Safety and security guards: What is missing?
The following are the headlines of four stories that the Monitor published in the month of May:
Security guard survives lynching after shooting boda boda cyclist, Another security guard shoots self-dead in Kampala, Another security guard shoots colleague dead, Security guard shoots colleague dead in Makindye.
The month of June has hardly arrived and another fatal shooting by a security guard has happened.
Yesterday, the Daily Monitor website carried a headline about a UCU student shot dead by a security guard, telling of yet another tragedy.
The details of that story and the others show a similar pattern.
The security guard was upset for reasons sometimes known and sometimes unknown and as the quarrel or argument escalated, the guard shot at the victim.
Sometimes the victim is a person well-known to them (including fellow guards), and other times it is not.
Sometimes the shootings have happened at their places of duty, other times at the place of their residence. Sometimes it has been in self-defense and other times it has not.
The pattern seems to show that the guards involved are not aware of the dangerous power they possess once they are armed with guns.
It also shows that they are easily angered, and are not trained on how to deal with unarmed people they disagree with.
This leads us back to the questions this publication and others have been asking about the private security firms.
What kind of training are these guards given when it comes to managing people they disagree with at the workplace?
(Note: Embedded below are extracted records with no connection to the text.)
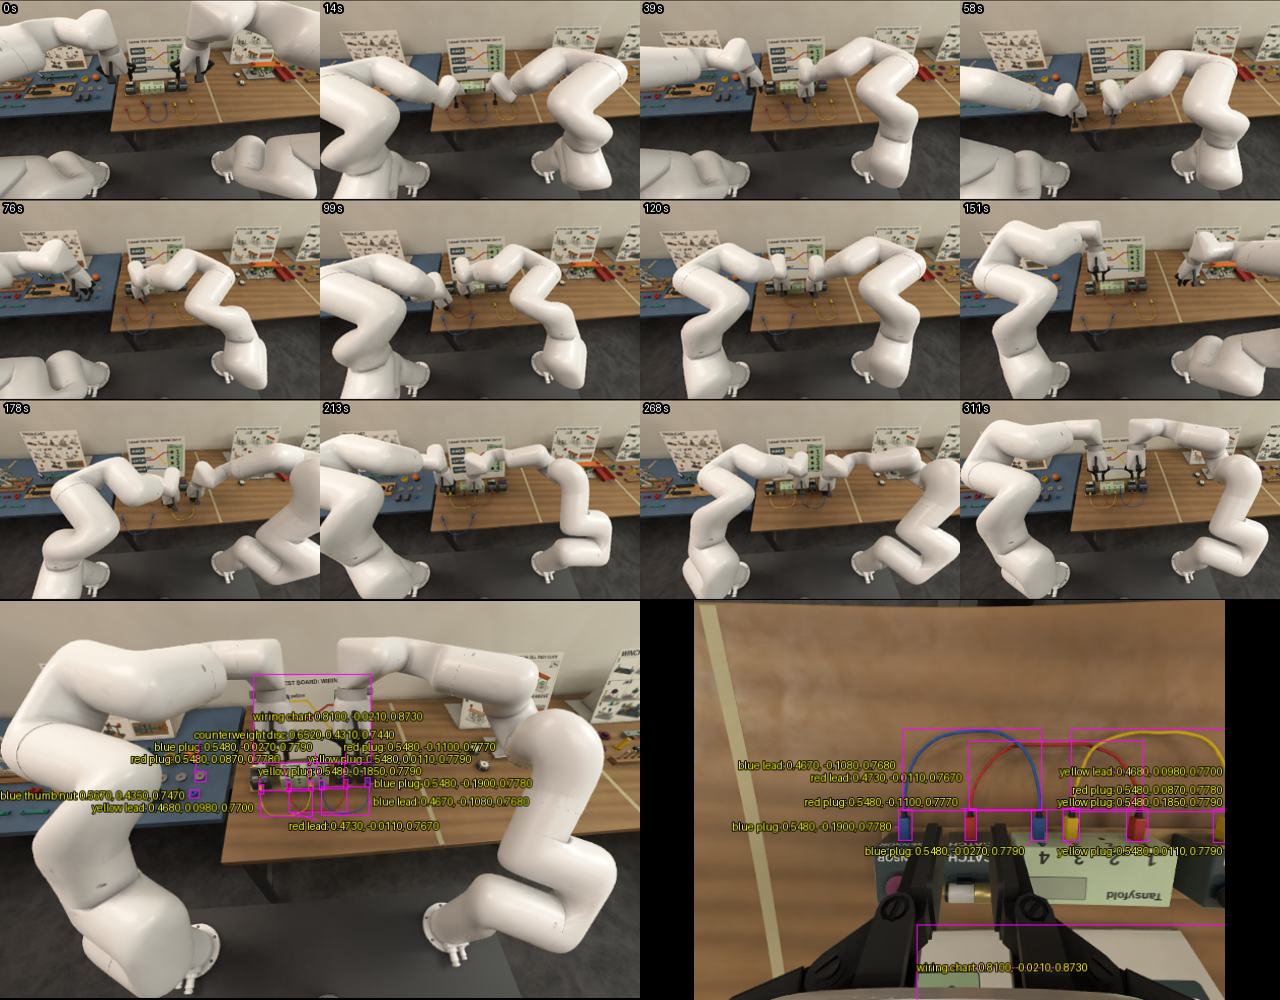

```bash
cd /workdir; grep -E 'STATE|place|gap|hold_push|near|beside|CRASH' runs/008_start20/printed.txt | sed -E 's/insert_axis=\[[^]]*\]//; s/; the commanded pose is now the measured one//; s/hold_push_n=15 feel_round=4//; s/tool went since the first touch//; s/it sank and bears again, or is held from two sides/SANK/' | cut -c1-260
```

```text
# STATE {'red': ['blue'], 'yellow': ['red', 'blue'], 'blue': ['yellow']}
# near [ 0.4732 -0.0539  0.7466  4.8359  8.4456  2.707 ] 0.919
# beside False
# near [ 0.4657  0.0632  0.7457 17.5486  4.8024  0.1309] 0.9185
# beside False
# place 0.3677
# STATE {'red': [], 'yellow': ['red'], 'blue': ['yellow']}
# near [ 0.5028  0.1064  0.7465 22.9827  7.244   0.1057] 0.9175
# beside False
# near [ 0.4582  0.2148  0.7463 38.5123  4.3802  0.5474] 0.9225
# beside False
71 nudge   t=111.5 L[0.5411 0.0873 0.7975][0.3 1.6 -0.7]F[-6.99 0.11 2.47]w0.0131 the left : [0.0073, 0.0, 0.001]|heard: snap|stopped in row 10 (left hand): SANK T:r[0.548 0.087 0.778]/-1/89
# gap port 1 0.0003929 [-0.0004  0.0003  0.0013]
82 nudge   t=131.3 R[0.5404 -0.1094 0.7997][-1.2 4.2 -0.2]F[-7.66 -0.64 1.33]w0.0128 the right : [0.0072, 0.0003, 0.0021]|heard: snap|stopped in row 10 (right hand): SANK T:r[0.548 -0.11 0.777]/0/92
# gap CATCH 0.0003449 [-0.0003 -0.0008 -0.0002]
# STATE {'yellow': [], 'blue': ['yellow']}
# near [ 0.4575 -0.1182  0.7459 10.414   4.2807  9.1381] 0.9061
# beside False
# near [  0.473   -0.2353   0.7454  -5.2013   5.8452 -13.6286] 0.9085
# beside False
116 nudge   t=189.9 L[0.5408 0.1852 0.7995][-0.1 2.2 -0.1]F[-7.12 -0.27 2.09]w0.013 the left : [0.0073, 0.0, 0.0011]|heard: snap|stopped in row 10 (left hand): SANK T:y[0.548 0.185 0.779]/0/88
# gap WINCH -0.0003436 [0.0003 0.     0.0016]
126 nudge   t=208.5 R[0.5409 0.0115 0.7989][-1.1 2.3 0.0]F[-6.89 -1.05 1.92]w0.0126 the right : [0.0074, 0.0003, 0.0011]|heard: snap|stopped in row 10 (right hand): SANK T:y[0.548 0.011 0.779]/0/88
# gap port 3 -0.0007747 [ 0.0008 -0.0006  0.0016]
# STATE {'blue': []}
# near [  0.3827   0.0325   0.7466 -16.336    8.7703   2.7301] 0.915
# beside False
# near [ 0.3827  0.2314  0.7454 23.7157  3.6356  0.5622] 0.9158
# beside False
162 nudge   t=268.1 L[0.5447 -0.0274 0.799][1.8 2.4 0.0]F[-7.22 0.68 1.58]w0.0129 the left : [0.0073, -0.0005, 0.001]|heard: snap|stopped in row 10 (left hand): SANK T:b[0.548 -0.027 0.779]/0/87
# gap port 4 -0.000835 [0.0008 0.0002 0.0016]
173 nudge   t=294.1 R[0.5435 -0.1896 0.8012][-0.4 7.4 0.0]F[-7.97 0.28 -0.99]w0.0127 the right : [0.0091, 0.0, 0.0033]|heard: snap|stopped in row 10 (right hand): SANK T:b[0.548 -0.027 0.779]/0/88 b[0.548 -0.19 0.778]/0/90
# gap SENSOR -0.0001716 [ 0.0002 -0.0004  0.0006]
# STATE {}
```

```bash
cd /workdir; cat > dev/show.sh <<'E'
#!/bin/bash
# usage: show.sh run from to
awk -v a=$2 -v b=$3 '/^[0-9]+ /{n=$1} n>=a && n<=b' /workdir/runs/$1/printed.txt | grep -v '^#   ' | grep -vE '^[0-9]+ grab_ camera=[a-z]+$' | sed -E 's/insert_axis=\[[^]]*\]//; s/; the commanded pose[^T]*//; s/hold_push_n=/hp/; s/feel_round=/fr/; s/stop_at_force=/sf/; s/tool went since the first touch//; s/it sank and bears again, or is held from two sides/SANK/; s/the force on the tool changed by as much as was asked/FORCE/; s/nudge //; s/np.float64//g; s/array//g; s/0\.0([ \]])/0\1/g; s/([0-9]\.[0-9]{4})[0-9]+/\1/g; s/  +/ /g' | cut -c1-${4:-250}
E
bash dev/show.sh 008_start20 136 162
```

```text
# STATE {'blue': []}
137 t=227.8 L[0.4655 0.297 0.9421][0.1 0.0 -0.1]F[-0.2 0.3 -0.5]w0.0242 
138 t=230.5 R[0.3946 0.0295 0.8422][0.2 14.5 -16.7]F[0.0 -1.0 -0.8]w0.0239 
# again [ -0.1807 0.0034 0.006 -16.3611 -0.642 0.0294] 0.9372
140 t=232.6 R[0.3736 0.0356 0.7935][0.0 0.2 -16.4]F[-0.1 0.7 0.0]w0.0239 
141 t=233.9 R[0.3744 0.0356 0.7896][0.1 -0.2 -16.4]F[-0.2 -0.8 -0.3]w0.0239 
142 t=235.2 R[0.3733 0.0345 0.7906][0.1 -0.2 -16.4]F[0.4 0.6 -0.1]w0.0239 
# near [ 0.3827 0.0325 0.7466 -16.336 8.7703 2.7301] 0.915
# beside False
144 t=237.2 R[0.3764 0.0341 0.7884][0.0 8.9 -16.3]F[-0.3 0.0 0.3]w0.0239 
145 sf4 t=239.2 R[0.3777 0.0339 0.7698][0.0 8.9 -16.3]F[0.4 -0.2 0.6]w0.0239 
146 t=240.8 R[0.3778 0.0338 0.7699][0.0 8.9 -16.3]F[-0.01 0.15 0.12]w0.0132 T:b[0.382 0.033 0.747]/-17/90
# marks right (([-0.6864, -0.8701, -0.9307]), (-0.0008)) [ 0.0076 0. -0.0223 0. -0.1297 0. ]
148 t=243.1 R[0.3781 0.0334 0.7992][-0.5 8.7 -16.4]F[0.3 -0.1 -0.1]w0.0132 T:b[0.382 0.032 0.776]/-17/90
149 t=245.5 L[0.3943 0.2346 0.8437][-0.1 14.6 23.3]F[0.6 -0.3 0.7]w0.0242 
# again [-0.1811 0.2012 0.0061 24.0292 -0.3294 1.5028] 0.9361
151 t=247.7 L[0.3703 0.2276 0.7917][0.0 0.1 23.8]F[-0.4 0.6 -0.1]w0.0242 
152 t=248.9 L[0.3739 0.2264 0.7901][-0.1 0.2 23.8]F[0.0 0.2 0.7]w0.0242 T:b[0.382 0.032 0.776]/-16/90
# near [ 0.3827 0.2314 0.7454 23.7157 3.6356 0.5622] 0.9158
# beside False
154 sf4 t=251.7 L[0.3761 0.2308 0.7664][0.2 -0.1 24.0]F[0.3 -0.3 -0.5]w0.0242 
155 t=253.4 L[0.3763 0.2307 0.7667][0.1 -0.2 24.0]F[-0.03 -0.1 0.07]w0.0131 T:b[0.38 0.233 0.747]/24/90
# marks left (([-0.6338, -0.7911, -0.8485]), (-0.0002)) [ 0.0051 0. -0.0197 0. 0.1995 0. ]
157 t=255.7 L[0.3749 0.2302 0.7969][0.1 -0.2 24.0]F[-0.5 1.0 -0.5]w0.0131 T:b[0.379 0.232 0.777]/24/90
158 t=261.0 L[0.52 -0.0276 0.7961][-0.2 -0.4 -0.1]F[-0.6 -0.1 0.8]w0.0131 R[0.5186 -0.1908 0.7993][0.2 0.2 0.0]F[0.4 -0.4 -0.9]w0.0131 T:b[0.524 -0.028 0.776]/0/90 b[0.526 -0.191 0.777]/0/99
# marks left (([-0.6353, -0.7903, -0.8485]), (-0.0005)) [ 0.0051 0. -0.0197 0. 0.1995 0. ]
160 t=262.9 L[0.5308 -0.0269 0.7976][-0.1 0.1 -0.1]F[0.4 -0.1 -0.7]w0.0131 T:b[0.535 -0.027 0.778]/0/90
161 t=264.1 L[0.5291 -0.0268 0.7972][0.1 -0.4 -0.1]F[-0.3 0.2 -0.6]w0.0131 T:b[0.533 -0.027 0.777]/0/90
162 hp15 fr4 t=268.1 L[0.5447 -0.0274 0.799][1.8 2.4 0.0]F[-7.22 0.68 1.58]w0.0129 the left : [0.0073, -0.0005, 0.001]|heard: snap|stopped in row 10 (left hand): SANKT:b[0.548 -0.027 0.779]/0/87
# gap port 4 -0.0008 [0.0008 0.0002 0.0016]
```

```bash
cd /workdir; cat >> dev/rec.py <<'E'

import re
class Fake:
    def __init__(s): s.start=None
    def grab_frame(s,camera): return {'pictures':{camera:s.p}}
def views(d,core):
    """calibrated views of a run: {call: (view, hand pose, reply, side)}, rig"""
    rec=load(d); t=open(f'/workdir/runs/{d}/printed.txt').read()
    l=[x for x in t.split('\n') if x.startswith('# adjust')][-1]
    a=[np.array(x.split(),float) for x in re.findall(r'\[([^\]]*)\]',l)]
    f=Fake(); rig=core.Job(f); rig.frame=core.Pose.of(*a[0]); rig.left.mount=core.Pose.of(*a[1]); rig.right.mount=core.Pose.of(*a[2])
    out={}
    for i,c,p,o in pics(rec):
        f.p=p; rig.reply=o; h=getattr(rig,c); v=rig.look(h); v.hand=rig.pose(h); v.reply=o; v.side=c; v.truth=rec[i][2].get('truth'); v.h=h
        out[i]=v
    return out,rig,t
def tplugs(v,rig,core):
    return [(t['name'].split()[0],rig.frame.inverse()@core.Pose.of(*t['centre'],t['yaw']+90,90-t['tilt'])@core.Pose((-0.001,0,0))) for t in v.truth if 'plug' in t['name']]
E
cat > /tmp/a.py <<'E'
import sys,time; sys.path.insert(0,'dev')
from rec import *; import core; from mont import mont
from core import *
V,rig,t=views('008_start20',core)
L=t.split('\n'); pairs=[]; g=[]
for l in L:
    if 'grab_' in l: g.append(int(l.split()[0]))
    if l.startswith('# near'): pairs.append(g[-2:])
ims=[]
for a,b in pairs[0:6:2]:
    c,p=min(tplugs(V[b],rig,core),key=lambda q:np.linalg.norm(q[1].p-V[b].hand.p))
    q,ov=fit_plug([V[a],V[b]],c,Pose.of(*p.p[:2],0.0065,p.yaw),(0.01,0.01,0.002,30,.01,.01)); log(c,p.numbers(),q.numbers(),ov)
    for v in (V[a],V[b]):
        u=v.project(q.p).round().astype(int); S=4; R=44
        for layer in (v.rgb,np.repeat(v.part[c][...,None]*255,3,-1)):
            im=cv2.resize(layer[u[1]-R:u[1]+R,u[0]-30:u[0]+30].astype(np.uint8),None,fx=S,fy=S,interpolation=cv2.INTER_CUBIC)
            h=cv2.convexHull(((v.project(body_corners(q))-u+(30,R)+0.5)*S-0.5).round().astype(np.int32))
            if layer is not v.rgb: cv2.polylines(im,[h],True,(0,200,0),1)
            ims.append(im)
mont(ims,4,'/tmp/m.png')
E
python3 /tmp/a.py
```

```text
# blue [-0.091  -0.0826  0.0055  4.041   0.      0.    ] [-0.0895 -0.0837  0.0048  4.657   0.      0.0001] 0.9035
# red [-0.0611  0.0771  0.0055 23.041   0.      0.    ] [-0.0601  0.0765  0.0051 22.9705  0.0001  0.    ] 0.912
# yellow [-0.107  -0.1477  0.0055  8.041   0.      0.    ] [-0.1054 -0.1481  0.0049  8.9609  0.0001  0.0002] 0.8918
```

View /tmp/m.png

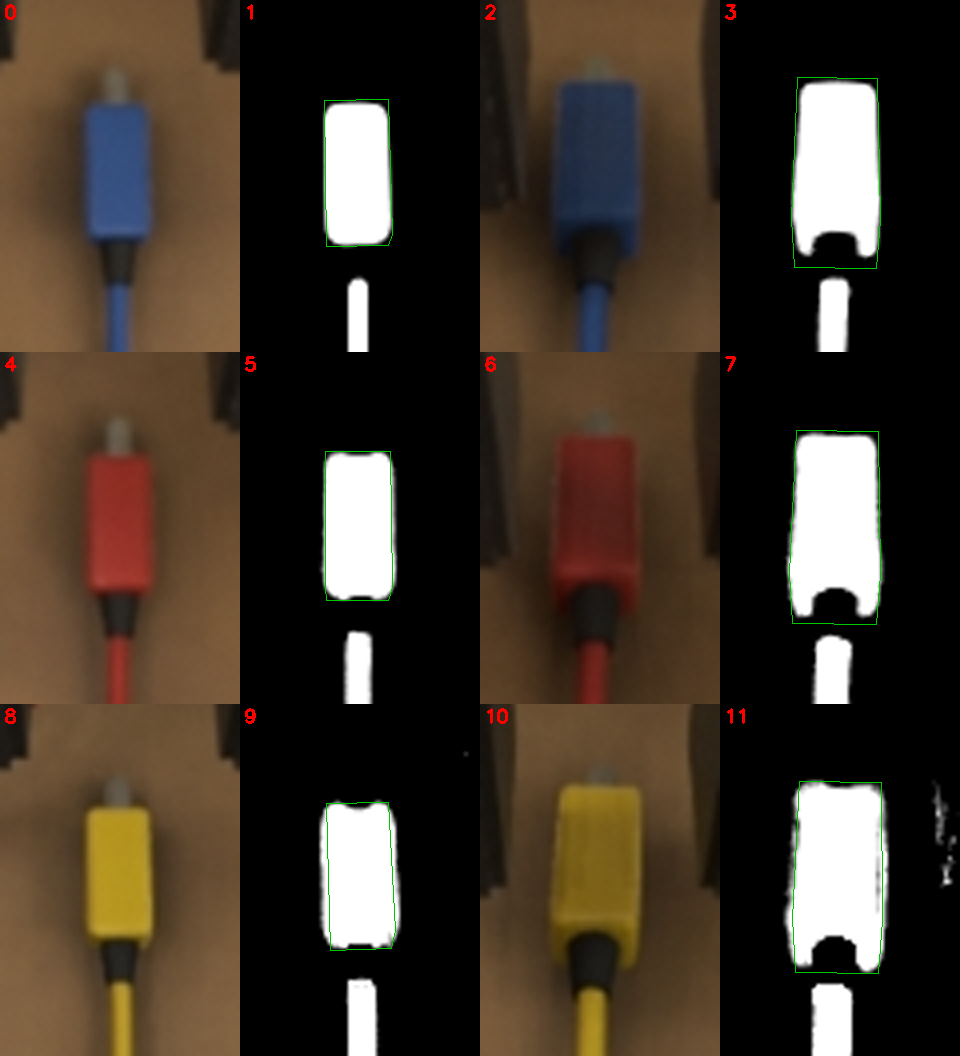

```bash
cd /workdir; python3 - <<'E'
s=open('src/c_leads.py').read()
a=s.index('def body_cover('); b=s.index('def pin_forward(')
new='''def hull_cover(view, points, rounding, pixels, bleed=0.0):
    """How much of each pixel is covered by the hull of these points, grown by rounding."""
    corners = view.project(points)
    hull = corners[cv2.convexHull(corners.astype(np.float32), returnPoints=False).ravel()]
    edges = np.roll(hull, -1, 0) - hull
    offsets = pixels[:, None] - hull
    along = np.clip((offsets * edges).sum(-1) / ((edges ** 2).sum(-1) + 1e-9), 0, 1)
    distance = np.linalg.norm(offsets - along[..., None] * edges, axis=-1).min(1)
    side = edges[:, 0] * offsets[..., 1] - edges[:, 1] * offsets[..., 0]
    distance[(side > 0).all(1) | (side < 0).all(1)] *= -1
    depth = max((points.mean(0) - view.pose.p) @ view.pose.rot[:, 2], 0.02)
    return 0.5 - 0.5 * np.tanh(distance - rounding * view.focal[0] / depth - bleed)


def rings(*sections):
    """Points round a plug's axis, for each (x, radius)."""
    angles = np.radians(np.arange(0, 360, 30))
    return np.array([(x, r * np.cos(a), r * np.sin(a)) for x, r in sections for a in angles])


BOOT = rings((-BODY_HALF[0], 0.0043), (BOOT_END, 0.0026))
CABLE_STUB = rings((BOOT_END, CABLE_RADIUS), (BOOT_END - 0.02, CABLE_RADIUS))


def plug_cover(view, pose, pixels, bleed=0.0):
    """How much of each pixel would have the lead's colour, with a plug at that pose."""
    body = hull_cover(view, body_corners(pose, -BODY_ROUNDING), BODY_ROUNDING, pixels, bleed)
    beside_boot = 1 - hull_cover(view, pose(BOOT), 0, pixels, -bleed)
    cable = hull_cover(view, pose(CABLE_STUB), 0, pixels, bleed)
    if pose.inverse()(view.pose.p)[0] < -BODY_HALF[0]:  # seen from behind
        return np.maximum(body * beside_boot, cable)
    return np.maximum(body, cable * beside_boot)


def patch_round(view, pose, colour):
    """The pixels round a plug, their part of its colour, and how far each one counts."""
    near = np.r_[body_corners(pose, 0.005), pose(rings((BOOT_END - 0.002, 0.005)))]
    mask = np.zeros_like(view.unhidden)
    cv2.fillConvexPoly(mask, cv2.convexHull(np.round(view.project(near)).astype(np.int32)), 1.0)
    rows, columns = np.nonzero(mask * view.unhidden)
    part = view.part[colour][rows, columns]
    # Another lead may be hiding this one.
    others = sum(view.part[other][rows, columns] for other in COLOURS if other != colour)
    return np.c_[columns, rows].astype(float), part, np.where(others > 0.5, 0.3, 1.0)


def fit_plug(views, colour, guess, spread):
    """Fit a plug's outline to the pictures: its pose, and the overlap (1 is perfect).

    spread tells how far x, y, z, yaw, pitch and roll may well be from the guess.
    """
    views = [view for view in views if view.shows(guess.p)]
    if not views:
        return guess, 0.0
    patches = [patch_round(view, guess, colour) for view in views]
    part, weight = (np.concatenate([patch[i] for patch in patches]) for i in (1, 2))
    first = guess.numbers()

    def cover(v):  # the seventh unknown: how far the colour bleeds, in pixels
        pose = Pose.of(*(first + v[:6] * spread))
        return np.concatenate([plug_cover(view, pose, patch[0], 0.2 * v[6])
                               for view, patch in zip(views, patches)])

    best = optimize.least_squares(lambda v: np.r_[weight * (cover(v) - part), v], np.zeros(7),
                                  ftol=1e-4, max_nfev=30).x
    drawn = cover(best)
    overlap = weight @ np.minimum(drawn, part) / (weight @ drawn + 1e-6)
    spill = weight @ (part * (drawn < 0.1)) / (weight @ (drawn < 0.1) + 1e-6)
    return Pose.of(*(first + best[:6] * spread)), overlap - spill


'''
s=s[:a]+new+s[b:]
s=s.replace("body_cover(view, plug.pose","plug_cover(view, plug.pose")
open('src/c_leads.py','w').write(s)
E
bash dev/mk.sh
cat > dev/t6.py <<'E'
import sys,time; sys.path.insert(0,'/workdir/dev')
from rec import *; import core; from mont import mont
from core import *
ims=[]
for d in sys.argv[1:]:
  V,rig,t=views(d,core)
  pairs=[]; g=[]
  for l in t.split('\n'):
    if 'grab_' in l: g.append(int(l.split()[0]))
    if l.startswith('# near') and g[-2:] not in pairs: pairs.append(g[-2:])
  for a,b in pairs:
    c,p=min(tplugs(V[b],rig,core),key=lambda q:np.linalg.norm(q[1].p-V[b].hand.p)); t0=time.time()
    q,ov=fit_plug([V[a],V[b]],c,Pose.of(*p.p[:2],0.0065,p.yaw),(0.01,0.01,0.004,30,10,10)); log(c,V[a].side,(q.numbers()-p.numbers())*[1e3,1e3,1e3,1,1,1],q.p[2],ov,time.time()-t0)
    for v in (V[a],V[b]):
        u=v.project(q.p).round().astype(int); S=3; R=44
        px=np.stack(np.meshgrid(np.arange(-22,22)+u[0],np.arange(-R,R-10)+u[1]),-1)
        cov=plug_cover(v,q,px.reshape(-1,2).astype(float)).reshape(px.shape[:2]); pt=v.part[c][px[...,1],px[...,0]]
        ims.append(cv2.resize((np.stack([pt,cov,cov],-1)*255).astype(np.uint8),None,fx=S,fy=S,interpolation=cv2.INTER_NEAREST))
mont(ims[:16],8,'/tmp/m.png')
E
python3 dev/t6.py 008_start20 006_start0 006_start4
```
What support are they provided in case they find themselves in an escalating situation with someone confronting them? What background checks are done to ensure those hired are fit for the job psychologically?
After the tragedies have occurred, what steps do the firms take to ensure that this does not happen again within their firm?
Do they in any way condole and provide support and any sort of compensation to the family of the deceased? Who keeps them accountable?
The security guards are meant to make the place where they are on duty feel safe. People are meant to feel protected around them.
Unfortunately when we start to see guards shooting as soon as a confrontation avails itself, we begin to question how secure we are.
More needs to be done to bring to order this type of workforce and service, which is desired by many, into line. If not, we will continue to see so many needless shootings happen and very sadly, many deaths as well.